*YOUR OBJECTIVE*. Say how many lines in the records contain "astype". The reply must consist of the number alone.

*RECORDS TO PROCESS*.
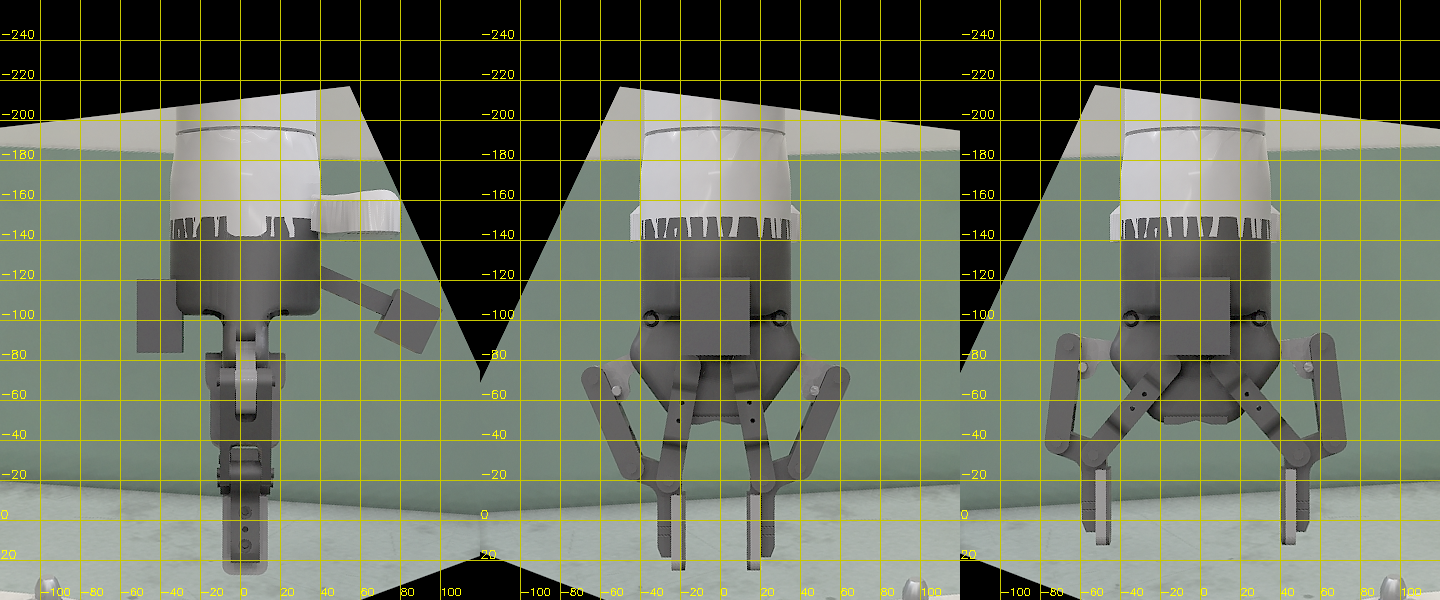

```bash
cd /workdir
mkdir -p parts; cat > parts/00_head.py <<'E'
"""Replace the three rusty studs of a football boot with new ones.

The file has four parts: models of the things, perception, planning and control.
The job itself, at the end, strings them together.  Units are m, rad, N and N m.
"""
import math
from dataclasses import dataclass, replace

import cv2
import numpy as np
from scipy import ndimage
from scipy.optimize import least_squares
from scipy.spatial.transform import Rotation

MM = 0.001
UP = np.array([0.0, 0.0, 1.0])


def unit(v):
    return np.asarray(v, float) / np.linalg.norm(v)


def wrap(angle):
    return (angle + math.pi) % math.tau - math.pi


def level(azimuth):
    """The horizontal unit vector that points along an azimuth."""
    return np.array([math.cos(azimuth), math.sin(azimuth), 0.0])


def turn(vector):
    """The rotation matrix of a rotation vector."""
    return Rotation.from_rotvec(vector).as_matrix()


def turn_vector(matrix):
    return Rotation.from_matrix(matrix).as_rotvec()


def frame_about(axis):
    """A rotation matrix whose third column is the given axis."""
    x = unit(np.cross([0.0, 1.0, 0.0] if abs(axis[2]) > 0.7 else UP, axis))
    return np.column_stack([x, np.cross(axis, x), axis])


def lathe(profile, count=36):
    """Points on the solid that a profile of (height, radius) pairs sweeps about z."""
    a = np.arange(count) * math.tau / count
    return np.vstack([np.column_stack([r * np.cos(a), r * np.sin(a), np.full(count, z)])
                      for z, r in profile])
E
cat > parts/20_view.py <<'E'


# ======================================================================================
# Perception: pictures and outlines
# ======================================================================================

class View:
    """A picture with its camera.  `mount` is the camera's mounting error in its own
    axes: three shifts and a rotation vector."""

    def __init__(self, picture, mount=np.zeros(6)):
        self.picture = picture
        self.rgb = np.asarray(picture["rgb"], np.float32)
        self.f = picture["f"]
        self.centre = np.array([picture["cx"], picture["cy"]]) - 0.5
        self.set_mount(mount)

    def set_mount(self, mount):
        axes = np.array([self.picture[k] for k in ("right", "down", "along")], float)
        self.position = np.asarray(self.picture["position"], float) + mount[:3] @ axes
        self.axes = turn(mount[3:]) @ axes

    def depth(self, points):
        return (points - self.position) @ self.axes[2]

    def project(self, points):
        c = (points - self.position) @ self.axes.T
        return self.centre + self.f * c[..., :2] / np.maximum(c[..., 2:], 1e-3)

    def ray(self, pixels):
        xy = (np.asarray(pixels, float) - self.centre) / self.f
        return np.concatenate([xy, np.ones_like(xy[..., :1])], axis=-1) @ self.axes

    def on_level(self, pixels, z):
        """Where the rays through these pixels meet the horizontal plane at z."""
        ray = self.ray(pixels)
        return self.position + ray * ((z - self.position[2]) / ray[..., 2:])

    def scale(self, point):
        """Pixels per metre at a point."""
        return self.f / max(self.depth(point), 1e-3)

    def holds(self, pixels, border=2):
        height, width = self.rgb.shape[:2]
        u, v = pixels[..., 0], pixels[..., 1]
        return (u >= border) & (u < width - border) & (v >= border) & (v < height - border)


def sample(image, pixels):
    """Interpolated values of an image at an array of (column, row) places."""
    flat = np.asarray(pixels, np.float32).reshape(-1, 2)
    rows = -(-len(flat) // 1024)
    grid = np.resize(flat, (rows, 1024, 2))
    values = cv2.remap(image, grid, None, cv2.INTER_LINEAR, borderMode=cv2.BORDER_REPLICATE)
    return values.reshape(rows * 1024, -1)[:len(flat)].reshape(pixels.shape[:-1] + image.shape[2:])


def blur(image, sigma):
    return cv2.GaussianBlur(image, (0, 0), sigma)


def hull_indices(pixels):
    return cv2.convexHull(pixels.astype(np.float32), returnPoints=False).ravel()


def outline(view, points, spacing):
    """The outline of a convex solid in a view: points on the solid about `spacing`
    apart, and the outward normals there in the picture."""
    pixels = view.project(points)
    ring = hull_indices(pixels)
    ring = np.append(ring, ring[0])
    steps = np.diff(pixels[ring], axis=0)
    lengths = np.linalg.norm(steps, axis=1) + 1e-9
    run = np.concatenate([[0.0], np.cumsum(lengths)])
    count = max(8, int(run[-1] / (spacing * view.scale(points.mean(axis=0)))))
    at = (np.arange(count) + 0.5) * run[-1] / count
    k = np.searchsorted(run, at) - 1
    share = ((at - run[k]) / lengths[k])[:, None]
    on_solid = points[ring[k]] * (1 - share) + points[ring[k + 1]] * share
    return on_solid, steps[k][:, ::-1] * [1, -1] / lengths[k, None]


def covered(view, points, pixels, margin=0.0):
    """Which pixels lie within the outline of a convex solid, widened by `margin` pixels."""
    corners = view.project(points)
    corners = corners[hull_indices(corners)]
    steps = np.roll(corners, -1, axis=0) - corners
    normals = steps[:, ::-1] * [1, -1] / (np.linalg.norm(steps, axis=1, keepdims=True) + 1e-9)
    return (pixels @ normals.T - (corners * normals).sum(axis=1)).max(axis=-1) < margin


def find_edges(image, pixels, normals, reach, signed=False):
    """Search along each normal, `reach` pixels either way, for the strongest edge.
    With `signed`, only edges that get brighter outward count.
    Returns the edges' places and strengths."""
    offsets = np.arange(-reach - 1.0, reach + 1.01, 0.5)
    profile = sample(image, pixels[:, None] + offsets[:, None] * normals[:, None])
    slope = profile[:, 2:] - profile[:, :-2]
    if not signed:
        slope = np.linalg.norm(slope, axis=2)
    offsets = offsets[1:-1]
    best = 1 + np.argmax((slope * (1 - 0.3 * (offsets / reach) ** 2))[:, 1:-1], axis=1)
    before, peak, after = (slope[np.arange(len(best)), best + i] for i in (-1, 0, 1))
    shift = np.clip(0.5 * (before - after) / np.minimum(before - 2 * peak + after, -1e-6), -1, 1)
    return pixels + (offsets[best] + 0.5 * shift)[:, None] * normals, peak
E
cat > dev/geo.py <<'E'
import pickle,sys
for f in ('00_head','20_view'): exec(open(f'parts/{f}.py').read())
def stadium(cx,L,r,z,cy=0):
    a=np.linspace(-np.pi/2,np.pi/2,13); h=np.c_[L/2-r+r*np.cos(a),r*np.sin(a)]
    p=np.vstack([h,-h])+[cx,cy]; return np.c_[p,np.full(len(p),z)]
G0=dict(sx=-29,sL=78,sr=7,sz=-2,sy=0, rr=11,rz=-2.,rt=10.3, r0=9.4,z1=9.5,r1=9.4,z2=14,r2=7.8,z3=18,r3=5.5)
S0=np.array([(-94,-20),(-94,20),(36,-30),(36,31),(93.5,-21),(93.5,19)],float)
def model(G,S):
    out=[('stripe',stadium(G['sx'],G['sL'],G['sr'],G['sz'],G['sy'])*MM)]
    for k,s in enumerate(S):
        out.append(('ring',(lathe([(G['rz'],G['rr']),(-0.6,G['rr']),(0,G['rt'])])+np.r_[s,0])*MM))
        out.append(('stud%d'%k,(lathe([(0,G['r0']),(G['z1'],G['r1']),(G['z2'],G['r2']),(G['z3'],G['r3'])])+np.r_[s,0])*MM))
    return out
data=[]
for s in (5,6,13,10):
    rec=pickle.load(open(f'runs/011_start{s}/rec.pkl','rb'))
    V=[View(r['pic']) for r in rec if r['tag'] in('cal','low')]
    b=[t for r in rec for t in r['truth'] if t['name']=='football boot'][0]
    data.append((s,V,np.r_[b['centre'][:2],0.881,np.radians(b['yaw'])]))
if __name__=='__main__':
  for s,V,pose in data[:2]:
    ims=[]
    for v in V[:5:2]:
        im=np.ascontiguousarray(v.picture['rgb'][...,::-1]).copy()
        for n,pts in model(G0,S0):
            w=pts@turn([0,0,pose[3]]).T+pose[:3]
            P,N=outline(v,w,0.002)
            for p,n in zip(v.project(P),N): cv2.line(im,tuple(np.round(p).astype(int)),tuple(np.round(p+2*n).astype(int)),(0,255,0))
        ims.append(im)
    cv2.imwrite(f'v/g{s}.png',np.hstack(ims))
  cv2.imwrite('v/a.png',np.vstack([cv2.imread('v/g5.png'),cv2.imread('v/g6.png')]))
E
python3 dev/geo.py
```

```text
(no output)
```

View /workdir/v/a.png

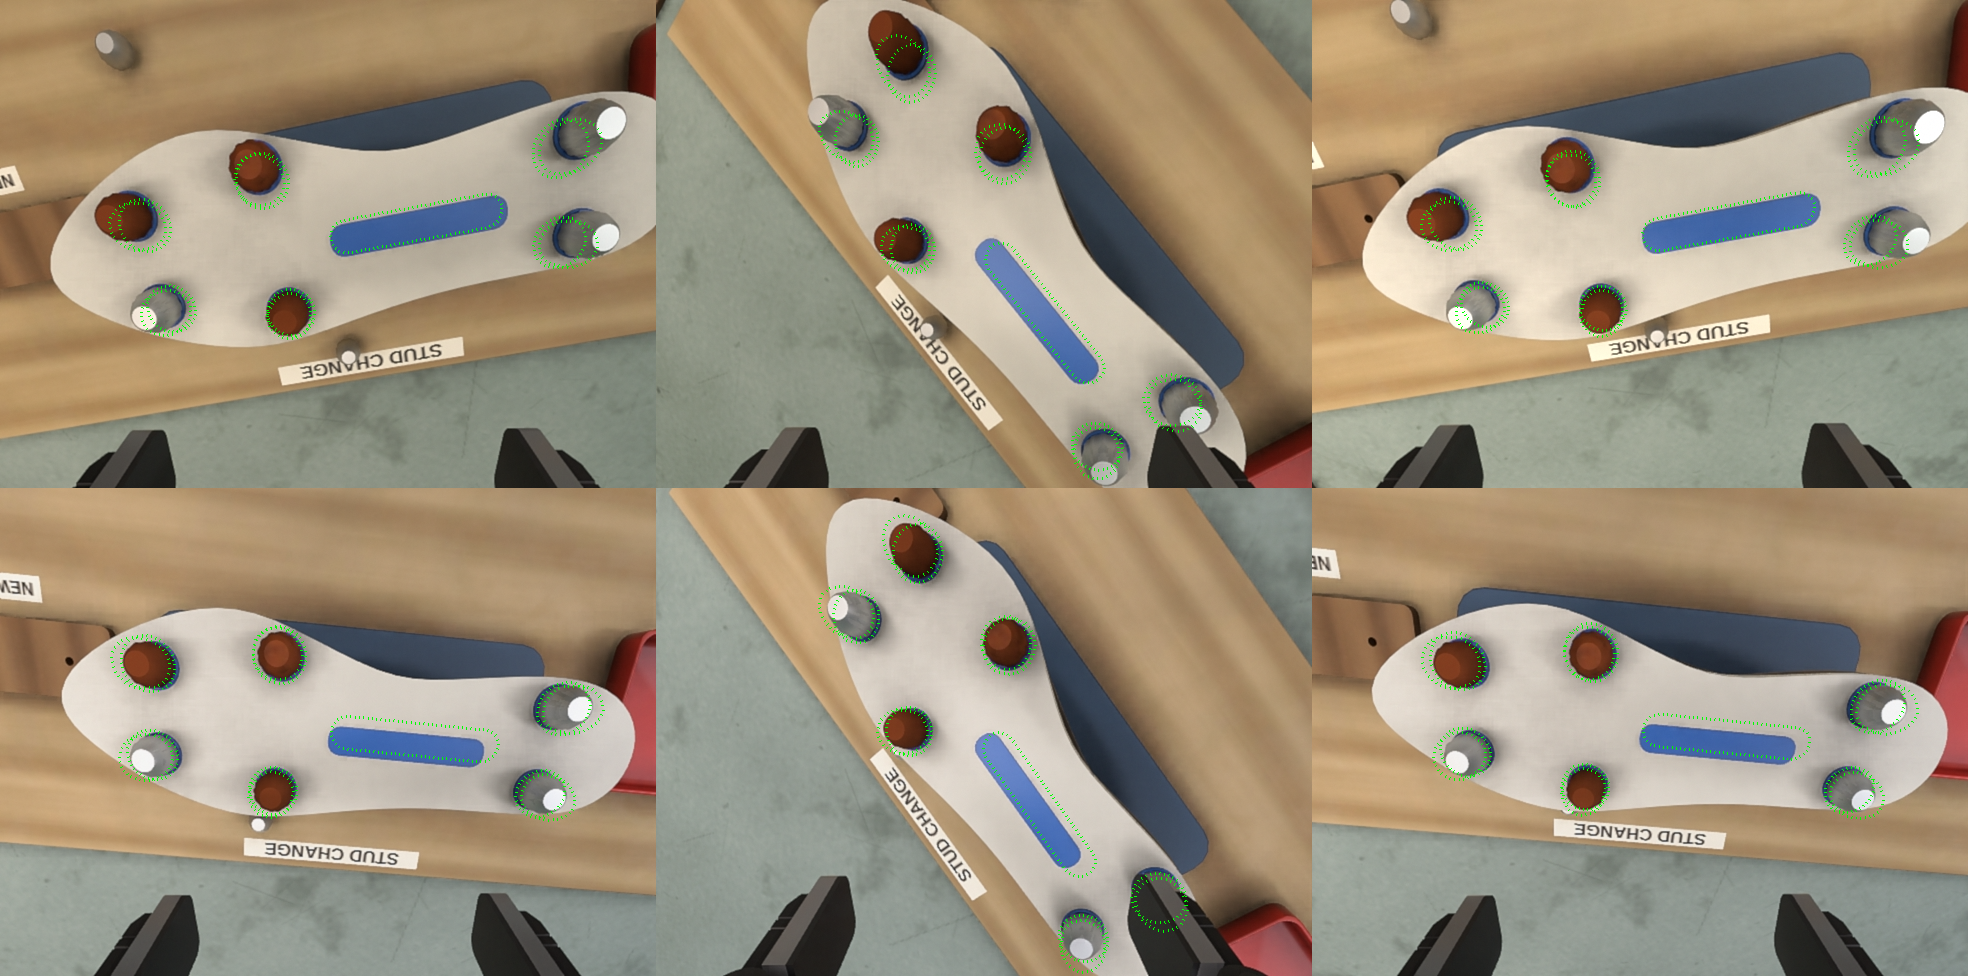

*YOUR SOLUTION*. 2